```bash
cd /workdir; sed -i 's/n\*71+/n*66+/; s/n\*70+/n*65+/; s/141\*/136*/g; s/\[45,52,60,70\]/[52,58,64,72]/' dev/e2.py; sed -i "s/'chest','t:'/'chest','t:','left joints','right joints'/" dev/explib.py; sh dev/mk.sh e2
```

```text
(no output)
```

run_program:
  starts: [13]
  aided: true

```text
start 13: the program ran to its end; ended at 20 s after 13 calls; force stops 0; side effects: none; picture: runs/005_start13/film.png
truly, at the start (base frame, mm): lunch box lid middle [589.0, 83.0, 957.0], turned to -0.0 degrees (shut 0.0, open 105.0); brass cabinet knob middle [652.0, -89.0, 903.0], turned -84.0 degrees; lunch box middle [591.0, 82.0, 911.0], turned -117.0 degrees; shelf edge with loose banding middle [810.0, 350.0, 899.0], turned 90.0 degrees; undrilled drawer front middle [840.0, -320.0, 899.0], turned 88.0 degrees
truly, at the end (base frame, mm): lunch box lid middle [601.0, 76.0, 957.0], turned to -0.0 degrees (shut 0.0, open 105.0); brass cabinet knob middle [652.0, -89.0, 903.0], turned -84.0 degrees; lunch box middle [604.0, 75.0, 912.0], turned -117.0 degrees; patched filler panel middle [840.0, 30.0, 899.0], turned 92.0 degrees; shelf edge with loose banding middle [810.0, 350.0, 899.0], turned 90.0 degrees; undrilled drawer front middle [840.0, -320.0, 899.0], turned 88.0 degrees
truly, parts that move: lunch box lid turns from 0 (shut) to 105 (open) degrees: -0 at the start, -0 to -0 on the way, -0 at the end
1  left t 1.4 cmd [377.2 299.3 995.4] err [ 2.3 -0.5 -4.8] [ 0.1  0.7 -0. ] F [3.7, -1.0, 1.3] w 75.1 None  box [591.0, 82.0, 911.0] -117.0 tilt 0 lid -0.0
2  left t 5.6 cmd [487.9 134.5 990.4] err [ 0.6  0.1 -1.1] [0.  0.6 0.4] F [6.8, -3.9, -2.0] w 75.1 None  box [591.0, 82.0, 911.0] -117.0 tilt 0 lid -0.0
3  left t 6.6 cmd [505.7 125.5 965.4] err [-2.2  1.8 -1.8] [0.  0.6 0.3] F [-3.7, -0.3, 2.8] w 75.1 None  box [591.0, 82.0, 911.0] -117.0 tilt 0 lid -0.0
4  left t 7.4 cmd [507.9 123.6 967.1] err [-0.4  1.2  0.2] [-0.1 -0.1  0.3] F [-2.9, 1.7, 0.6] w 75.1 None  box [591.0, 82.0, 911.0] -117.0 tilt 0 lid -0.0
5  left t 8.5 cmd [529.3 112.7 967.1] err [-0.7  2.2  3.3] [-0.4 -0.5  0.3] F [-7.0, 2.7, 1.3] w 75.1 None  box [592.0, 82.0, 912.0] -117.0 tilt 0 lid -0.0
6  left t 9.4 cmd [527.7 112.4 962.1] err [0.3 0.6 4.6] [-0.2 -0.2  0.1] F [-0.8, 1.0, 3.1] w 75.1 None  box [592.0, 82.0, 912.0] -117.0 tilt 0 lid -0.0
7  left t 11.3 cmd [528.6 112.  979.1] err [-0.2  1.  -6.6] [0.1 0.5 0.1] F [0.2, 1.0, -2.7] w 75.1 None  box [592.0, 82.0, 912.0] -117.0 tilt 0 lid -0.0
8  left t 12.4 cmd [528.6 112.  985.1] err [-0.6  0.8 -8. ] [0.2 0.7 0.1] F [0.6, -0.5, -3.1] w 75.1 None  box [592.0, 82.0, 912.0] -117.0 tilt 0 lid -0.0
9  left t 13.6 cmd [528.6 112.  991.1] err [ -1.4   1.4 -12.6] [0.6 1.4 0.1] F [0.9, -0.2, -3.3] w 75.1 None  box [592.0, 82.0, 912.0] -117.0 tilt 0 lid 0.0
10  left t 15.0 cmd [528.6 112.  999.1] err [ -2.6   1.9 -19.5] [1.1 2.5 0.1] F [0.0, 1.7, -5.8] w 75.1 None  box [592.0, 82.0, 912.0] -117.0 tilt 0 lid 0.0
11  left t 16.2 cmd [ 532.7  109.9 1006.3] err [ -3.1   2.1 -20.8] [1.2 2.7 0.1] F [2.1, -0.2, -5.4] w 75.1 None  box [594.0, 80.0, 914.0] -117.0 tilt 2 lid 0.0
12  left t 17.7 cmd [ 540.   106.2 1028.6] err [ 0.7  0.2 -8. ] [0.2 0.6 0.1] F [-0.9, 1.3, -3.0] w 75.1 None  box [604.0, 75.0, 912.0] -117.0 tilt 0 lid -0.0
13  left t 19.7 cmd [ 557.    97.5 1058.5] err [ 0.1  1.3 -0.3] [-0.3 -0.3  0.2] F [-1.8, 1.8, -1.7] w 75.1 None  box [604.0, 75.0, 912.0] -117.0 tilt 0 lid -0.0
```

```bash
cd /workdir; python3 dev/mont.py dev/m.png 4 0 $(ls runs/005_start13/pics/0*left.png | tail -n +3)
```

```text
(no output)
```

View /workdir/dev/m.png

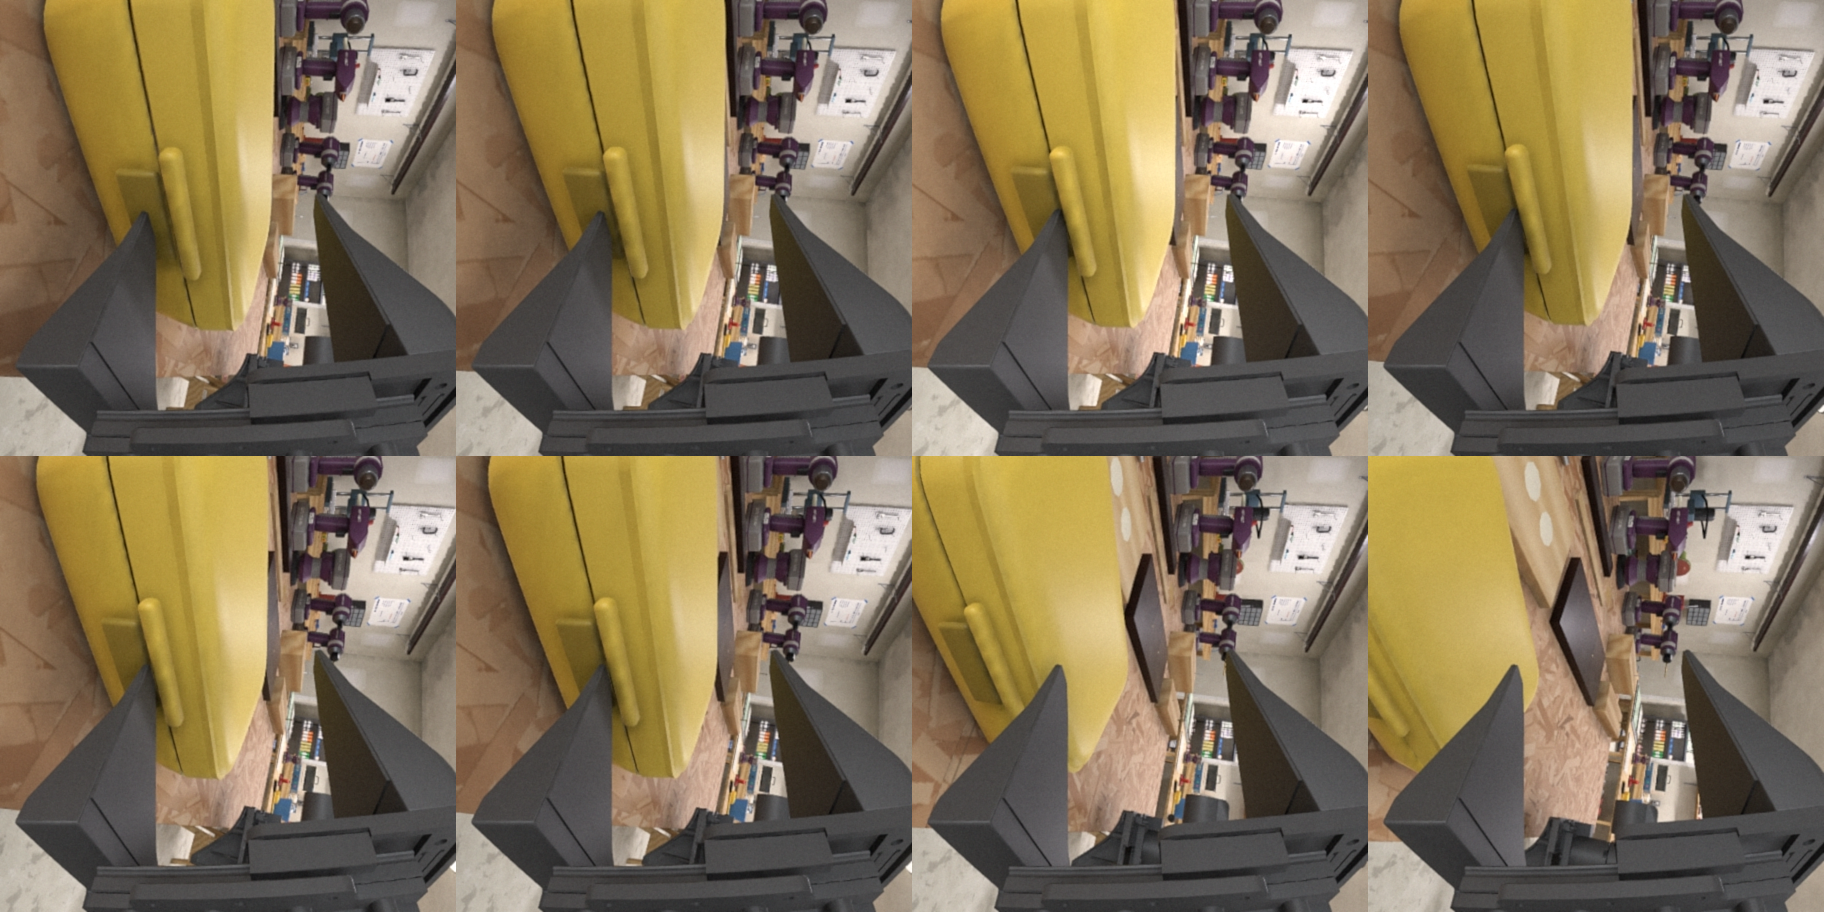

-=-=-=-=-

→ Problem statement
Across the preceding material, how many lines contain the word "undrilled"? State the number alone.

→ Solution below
2